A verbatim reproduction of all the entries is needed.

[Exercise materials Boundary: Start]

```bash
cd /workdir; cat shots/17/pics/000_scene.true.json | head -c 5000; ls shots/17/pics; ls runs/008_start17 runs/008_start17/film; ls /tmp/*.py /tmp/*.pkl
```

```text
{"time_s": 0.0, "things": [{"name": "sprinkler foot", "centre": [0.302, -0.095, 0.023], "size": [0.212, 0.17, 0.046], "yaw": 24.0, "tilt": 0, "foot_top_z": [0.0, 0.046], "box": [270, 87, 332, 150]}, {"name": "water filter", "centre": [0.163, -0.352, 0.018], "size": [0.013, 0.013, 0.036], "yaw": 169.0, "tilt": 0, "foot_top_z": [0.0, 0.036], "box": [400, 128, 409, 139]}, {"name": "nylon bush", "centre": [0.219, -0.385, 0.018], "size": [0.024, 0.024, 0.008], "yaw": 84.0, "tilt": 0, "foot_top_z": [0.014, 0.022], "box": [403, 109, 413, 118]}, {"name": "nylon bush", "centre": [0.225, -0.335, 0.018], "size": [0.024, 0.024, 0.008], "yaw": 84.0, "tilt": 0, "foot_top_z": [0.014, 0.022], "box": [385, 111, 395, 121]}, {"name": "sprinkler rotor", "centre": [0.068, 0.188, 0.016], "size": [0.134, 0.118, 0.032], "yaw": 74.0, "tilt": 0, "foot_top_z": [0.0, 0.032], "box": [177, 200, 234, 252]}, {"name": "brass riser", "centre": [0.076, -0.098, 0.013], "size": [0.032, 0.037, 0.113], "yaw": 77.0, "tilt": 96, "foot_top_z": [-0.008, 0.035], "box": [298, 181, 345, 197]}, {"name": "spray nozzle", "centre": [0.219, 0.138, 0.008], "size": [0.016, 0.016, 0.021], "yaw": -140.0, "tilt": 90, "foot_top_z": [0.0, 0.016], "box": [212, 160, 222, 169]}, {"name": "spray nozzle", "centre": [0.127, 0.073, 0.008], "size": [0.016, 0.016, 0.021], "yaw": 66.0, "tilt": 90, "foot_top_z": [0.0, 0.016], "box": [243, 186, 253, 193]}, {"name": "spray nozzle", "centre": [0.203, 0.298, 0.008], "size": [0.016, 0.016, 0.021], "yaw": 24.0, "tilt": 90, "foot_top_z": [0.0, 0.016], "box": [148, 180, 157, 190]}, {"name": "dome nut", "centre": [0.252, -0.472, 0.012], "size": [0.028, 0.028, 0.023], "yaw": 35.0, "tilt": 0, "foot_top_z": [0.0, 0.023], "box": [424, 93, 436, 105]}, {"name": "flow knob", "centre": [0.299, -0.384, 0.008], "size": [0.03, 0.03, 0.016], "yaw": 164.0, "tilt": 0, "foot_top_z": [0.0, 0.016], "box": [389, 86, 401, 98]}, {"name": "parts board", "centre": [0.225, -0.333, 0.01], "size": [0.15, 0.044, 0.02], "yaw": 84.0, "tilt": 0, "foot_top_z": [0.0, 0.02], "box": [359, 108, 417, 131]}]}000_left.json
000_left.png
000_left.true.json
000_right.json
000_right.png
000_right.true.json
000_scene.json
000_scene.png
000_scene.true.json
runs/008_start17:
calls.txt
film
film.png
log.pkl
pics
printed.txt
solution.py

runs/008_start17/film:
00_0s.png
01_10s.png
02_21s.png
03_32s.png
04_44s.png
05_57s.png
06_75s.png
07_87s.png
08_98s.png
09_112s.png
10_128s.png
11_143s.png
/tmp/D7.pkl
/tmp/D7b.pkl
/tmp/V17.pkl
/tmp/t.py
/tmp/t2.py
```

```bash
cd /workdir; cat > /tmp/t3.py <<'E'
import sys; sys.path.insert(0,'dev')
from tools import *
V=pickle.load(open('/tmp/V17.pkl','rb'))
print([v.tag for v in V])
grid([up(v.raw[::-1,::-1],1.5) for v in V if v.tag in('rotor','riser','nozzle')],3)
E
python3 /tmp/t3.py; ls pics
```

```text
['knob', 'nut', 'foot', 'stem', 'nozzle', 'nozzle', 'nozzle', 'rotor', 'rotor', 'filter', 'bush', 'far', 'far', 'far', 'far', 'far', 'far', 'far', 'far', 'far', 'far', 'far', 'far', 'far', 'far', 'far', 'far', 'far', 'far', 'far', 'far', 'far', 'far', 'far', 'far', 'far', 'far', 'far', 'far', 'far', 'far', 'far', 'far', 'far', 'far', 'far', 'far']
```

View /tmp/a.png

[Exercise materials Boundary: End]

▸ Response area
```bash
cd /workdir; cat shots/17/pics/000_scene.true.json | head -c 5000; ls shots/17/pics; ls runs/008_start17 runs/008_start17/film; ls /tmp/*.py /tmp/*.pkl
```

```text
{"time_s": 0.0, "things": [{"name": "sprinkler foot", "centre": [0.302, -0.095, 0.023], "size": [0.212, 0.17, 0.046], "yaw": 24.0, "tilt": 0, "foot_top_z": [0.0, 0.046], "box": [270, 87, 332, 150]}, {"name": "water filter", "centre": [0.163, -0.352, 0.018], "size": [0.013, 0.013, 0.036], "yaw": 169.0, "tilt": 0, "foot_top_z": [0.0, 0.036], "box": [400, 128, 409, 139]}, {"name": "nylon bush", "centre": [0.219, -0.385, 0.018], "size": [0.024, 0.024, 0.008], "yaw": 84.0, "tilt": 0, "foot_top_z": [0.014, 0.022], "box": [403, 109, 413, 118]}, {"name": "nylon bush", "centre": [0.225, -0.335, 0.018], "size": [0.024, 0.024, 0.008], "yaw": 84.0, "tilt": 0, "foot_top_z": [0.014, 0.022], "box": [385, 111, 395, 121]}, {"name": "sprinkler rotor", "centre": [0.068, 0.188, 0.016], "size": [0.134, 0.118, 0.032], "yaw": 74.0, "tilt": 0, "foot_top_z": [0.0, 0.032], "box": [177, 200, 234, 252]}, {"name": "brass riser", "centre": [0.076, -0.098, 0.013], "size": [0.032, 0.037, 0.113], "yaw": 77.0, "tilt": 96, "foot_top_z": [-0.008, 0.035], "box": [298, 181, 345, 197]}, {"name": "spray nozzle", "centre": [0.219, 0.138, 0.008], "size": [0.016, 0.016, 0.021], "yaw": -140.0, "tilt": 90, "foot_top_z": [0.0, 0.016], "box": [212, 160, 222, 169]}, {"name": "spray nozzle", "centre": [0.127, 0.073, 0.008], "size": [0.016, 0.016, 0.021], "yaw": 66.0, "tilt": 90, "foot_top_z": [0.0, 0.016], "box": [243, 186, 253, 193]}, {"name": "spray nozzle", "centre": [0.203, 0.298, 0.008], "size": [0.016, 0.016, 0.021], "yaw": 24.0, "tilt": 90, "foot_top_z": [0.0, 0.016], "box": [148, 180, 157, 190]}, {"name": "dome nut", "centre": [0.252, -0.472, 0.012], "size": [0.028, 0.028, 0.023], "yaw": 35.0, "tilt": 0, "foot_top_z": [0.0, 0.023], "box": [424, 93, 436, 105]}, {"name": "flow knob", "centre": [0.299, -0.384, 0.008], "size": [0.03, 0.03, 0.016], "yaw": 164.0, "tilt": 0, "foot_top_z": [0.0, 0.016], "box": [389, 86, 401, 98]}, {"name": "parts board", "centre": [0.225, -0.333, 0.01], "size": [0.15, 0.044, 0.02], "yaw": 84.0, "tilt": 0, "foot_top_z": [0.0, 0.02], "box": [359, 108, 417, 131]}]}000_left.json
000_left.png
000_left.true.json
000_right.json
000_right.png
000_right.true.json
000_scene.json
000_scene.png
000_scene.true.json
runs/008_start17:
calls.txt
film
film.png
log.pkl
pics
printed.txt
solution.py

runs/008_start17/film:
00_0s.png
01_10s.png
02_21s.png
03_32s.png
04_44s.png
05_57s.png
06_75s.png
07_87s.png
08_98s.png
09_112s.png
10_128s.png
11_143s.png
/tmp/D7.pkl
/tmp/D7b.pkl
/tmp/V17.pkl
/tmp/t.py
/tmp/t2.py
```

```bash
cd /workdir; cat > /tmp/t3.py <<'E'
import sys; sys.path.insert(0,'dev')
from tools import *
V=pickle.load(open('/tmp/V17.pkl','rb'))
print([v.tag for v in V])
grid([up(v.raw[::-1,::-1],1.5) for v in V if v.tag in('rotor','riser','nozzle')],3)
E
python3 /tmp/t3.py; ls pics
```

```text
['knob', 'nut', 'foot', 'stem', 'nozzle', 'nozzle', 'nozzle', 'rotor', 'rotor', 'filter', 'bush', 'far', 'far', 'far', 'far', 'far', 'far', 'far', 'far', 'far', 'far', 'far', 'far', 'far', 'far', 'far', 'far', 'far', 'far', 'far', 'far', 'far', 'far', 'far', 'far', 'far', 'far', 'far', 'far', 'far', 'far', 'far', 'far', 'far', 'far', 'far', 'far']
```

View /tmp/a.png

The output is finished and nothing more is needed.